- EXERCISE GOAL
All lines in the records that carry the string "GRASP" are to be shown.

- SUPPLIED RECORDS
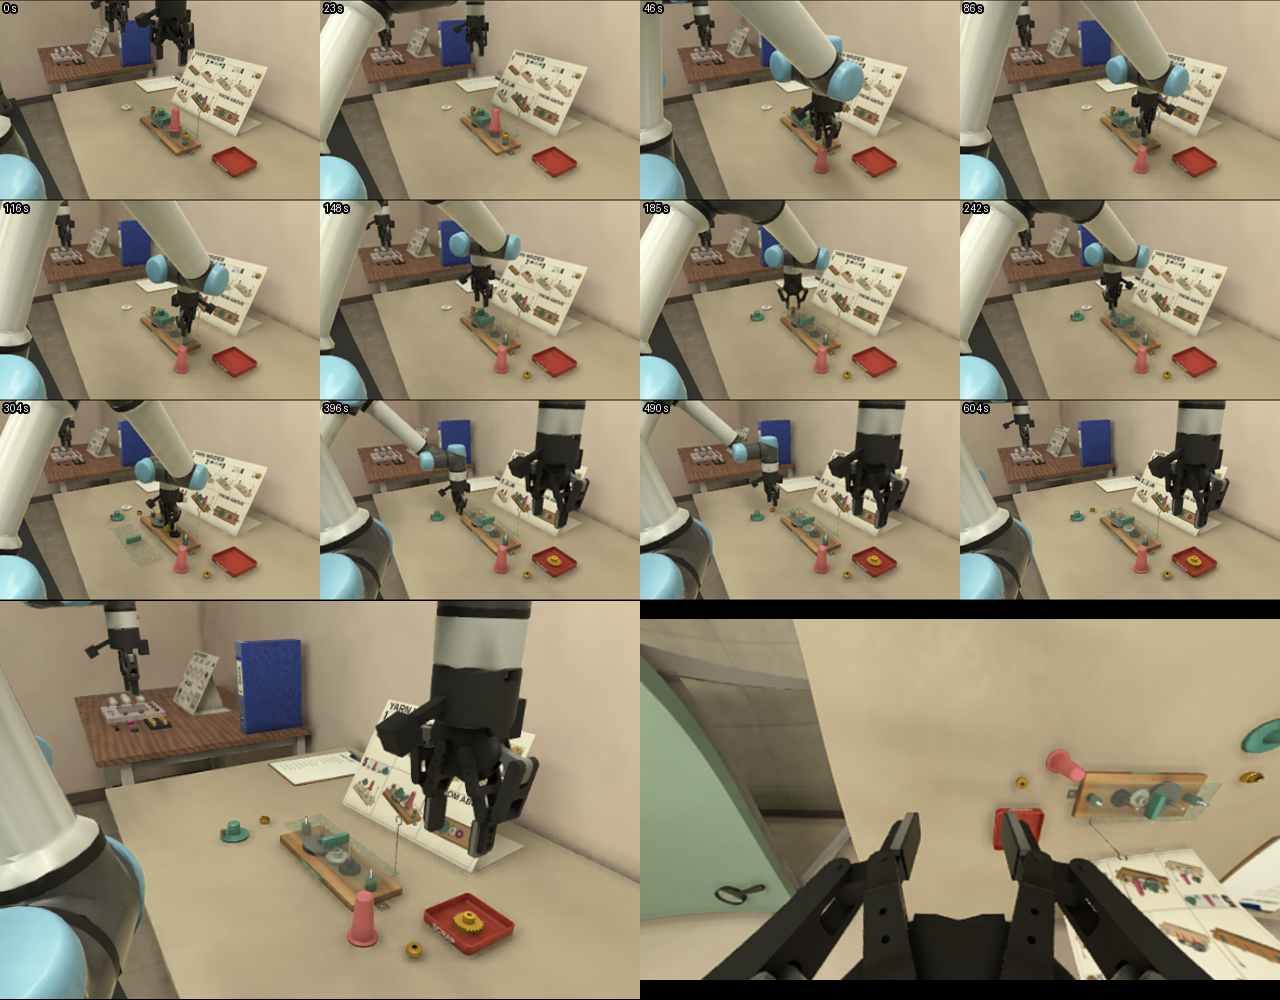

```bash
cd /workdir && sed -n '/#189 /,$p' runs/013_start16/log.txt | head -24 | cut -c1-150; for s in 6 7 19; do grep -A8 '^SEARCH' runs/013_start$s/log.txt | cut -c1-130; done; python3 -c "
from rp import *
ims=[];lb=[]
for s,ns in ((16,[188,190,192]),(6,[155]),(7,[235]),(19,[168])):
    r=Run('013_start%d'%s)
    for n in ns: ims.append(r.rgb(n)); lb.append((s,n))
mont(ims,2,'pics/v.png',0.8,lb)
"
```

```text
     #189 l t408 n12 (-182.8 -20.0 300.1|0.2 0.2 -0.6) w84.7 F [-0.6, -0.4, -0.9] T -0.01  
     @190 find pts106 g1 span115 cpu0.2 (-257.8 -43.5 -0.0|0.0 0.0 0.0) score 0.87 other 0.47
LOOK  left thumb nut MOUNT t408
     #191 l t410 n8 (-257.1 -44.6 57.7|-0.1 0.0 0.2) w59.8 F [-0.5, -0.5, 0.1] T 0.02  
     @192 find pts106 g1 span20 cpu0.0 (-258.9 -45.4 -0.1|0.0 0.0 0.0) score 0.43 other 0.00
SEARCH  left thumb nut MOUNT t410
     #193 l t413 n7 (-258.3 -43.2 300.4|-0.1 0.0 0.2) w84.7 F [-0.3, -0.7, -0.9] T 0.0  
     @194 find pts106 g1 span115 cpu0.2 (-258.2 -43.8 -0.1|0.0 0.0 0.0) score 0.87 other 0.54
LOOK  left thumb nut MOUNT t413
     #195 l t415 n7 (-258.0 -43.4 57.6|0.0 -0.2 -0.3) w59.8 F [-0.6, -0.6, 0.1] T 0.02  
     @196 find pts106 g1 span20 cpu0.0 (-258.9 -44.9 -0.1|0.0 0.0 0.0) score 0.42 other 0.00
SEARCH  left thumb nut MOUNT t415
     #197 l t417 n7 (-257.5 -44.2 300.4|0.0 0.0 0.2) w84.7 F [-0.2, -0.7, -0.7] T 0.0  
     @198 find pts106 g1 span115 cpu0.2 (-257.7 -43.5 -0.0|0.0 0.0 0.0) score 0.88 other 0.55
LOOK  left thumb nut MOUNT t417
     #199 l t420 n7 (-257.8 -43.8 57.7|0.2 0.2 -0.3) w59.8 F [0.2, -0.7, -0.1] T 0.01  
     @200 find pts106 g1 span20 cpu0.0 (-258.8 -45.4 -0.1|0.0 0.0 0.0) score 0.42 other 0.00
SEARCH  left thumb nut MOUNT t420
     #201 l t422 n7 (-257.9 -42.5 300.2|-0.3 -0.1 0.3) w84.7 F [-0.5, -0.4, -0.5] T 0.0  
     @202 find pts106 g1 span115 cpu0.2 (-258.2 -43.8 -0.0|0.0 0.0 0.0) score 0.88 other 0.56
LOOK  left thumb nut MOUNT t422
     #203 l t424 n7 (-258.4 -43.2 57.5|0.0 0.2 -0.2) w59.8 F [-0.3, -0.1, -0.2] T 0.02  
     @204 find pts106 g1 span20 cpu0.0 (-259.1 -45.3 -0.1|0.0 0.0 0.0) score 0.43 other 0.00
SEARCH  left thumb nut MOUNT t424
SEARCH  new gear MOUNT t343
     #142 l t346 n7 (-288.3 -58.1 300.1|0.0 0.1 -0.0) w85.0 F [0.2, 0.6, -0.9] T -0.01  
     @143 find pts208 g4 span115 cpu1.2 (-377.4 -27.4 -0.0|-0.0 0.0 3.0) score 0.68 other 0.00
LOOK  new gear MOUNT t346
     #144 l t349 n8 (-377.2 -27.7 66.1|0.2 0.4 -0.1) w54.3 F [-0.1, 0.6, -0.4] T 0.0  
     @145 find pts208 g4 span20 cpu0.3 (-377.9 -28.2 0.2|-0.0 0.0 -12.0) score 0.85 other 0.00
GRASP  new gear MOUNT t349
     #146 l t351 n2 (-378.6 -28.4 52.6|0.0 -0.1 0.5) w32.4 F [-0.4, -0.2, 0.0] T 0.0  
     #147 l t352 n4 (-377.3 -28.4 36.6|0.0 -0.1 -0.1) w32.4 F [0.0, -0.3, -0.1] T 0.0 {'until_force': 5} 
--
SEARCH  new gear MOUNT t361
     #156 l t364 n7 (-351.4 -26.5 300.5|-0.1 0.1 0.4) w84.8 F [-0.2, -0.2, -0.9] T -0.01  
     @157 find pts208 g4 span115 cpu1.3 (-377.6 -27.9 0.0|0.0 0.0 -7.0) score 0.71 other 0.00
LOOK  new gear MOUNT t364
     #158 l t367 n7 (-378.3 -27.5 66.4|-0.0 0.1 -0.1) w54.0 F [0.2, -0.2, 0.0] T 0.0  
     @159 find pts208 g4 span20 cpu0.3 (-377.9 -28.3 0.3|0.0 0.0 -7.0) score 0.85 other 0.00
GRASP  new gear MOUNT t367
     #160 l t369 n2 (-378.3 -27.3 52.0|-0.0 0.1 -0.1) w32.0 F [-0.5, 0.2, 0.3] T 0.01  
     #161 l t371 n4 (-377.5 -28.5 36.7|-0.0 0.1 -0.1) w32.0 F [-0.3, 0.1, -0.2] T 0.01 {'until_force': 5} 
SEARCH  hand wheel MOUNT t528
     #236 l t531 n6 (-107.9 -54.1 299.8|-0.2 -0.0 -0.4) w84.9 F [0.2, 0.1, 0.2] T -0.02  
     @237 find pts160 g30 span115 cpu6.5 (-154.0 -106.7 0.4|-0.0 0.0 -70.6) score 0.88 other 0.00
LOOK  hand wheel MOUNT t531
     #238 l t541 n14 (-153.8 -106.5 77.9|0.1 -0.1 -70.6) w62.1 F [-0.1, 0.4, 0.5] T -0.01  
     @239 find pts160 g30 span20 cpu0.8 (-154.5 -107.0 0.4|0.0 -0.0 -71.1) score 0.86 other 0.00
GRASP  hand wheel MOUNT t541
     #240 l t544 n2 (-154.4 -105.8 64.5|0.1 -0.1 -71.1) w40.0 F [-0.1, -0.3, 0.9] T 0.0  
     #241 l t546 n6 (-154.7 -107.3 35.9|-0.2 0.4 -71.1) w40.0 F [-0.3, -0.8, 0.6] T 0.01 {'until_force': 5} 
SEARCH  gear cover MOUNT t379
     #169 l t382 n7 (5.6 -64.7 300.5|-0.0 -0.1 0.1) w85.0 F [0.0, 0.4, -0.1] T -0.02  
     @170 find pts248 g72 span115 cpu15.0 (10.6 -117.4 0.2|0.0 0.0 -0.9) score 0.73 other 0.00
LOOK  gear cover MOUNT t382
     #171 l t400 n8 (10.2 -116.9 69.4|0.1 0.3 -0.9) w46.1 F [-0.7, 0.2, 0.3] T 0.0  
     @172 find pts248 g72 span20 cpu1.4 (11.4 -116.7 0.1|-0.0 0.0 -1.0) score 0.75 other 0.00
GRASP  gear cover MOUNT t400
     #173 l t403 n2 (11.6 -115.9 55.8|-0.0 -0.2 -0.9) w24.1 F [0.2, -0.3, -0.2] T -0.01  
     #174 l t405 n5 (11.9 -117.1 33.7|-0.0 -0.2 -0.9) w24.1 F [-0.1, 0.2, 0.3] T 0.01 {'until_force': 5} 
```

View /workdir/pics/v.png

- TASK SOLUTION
GRASP  new gear MOUNT t349
GRASP  new gear MOUNT t367
GRASP  hand wheel MOUNT t541
GRASP  gear cover MOUNT t400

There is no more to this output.